Why consumers will flock to iPads
Thursday, August 6, 2009 at 6:42AM Over at CNET, Rafe's Radar needs a tune-up. Rafe Needleman analyzes the potential for the purportedly forthcoming Apple iPad as if it were a computer. Yet the key to designing a winning product is gearing the design around the right usage scenarios. The right usage scenarios are highly unlikely to be the winning scenarios for a computing device of a different form factor.
Losing usage scenarios
The losing usage scenarios are extremely evident. Apple would lose badly were they to design an iPad with any of the following primary scenarios:
- a netbook
- a general-purpose computer
- a phone
- a notebook / note-taking device
- a vertical-market data entry devices.
None of these scenarios would work, because the form-factor, control mechanism or market size is wrong:
- Any computer replacement needs a keyboard. (Although alternative input styles mitigate this somewhat.)
- The purported size of the iPad is too large to use as a phone.

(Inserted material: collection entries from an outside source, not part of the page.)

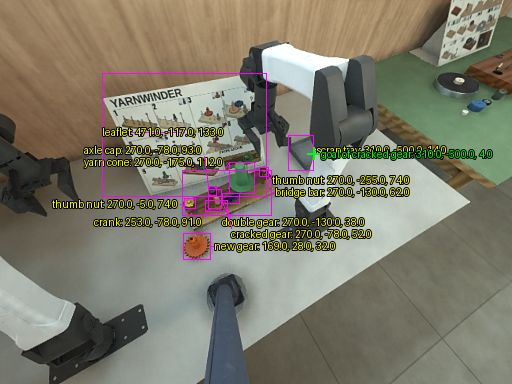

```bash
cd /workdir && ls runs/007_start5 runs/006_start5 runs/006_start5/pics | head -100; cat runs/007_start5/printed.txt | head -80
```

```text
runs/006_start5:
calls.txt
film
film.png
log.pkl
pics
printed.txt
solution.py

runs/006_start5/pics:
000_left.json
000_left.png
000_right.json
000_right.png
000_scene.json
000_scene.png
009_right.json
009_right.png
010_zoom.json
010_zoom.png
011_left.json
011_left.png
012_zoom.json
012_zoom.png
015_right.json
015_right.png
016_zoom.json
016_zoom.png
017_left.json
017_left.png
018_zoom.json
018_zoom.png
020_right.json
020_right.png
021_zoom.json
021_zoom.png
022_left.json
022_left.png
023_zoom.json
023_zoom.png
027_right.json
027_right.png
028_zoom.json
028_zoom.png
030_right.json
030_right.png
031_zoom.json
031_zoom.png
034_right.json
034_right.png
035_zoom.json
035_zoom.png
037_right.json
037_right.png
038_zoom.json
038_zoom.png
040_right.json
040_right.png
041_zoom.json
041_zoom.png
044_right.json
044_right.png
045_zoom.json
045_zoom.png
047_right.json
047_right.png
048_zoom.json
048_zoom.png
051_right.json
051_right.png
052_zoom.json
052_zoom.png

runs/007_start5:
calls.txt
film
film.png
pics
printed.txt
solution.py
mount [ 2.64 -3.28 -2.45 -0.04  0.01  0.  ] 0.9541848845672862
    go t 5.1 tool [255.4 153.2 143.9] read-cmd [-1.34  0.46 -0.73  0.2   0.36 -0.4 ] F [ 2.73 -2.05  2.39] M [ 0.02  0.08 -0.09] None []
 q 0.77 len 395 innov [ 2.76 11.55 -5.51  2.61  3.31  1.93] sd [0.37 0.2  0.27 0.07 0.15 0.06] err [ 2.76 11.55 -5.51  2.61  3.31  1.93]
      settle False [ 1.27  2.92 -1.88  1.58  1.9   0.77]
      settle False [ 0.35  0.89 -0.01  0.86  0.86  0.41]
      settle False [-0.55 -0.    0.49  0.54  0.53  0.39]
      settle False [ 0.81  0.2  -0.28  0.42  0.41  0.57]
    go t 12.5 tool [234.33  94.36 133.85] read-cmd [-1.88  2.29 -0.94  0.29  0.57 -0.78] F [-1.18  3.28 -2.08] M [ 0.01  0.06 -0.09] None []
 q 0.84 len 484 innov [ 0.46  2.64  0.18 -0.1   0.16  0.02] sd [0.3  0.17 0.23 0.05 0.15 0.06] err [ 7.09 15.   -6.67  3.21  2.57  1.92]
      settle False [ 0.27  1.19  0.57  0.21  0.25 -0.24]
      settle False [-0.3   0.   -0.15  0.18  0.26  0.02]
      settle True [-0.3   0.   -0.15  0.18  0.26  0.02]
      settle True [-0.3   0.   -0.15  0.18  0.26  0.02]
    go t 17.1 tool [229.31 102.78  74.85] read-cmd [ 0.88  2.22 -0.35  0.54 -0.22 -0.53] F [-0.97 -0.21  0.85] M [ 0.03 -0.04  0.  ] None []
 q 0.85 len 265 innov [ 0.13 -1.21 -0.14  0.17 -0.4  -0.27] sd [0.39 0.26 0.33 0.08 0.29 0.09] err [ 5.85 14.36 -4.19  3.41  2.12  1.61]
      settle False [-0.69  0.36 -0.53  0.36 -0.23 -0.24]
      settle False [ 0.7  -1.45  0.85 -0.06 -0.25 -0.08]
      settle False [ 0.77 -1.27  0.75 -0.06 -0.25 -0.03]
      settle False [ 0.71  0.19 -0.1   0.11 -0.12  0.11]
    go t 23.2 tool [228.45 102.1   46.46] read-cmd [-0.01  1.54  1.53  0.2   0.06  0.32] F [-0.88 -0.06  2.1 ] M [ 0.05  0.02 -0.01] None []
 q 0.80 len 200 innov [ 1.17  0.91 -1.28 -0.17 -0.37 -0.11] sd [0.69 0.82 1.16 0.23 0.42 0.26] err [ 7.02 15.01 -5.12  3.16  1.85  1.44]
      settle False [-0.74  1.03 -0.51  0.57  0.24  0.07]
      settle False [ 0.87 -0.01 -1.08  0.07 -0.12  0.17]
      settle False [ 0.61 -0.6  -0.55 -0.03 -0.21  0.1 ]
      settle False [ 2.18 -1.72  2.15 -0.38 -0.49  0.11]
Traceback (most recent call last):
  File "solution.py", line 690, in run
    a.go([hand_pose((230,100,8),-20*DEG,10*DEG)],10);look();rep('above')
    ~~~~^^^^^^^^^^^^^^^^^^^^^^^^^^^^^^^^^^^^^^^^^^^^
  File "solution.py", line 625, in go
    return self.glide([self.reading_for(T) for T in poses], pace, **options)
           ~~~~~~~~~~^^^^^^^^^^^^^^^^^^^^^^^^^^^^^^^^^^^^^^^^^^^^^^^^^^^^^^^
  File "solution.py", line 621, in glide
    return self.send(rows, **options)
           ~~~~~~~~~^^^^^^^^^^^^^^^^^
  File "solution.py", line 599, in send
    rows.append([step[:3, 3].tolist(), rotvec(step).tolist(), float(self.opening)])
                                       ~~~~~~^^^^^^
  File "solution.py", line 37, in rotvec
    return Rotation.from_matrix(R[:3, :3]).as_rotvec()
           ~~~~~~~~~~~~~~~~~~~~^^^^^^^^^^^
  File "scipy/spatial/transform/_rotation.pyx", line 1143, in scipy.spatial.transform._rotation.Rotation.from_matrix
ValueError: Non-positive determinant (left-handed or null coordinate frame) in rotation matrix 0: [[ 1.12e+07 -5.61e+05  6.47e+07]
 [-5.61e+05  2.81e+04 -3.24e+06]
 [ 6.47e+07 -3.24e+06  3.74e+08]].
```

- The mediocre history of Windows TabletPCs prove that note-taking is not the winning form factor for a Tablet. (The Pulse Smartpen is an example of a winning notetaking form-factor.)
- Again, TabletPCs history demonstrates the limited volumes involved in vertical-market data entry devices.
Moreover, Axiotron have proven that a Mac Tablet focused on a graphic design sketchpad is simply too small a market for Apple to bother entering.
Winning usage scenarios
Winning usage scenarios are not too difficult to find:
- eBook reading
- portable video
- portable gaming.
Beware Amazon, Sony and Nintendo!
The keys to each of these scenarios are three-fold:
- Each depends on consumable media.
- Each are already consumed in similar form-factors.
- Each represent sufficiently-sized markets to support Apple's desired sales volumes.
Examining the history of the iPhone suggests that, should Apple achieve substantial market penetration in any of these primary usage scenarios, then the owners of the device will stretch their use of the package to serve as:
- a phone—with a blue-tooth headset
- a netbook—with a USB keyboard, and with the on-screen keyboard while mobile
- an album and photo viewer
- a mobile Keynote presentation device—attached to an overhead projector
- sketchpad—if the device comes with dual-mode capacitive and resistive touch screen
- a zillion-and-one apps à la the app store.
(Once such a device came out, you can even imagine such novel applications as an audio-visual cookbook: containing text, audio, video, timing alarms and integration with grocery apps.)
Yes, some of the losing scenarios become successful auxiliary scenarios in a winning package focused on media consumption.
There's a design principle at play: examine potential success based on a usage scenario for the new form factor, not on usage scenarios based on old form factors.
2010.01.28: The original article speculatively used the name iTablet. The name has been changed to iPad since Apple's unveiling.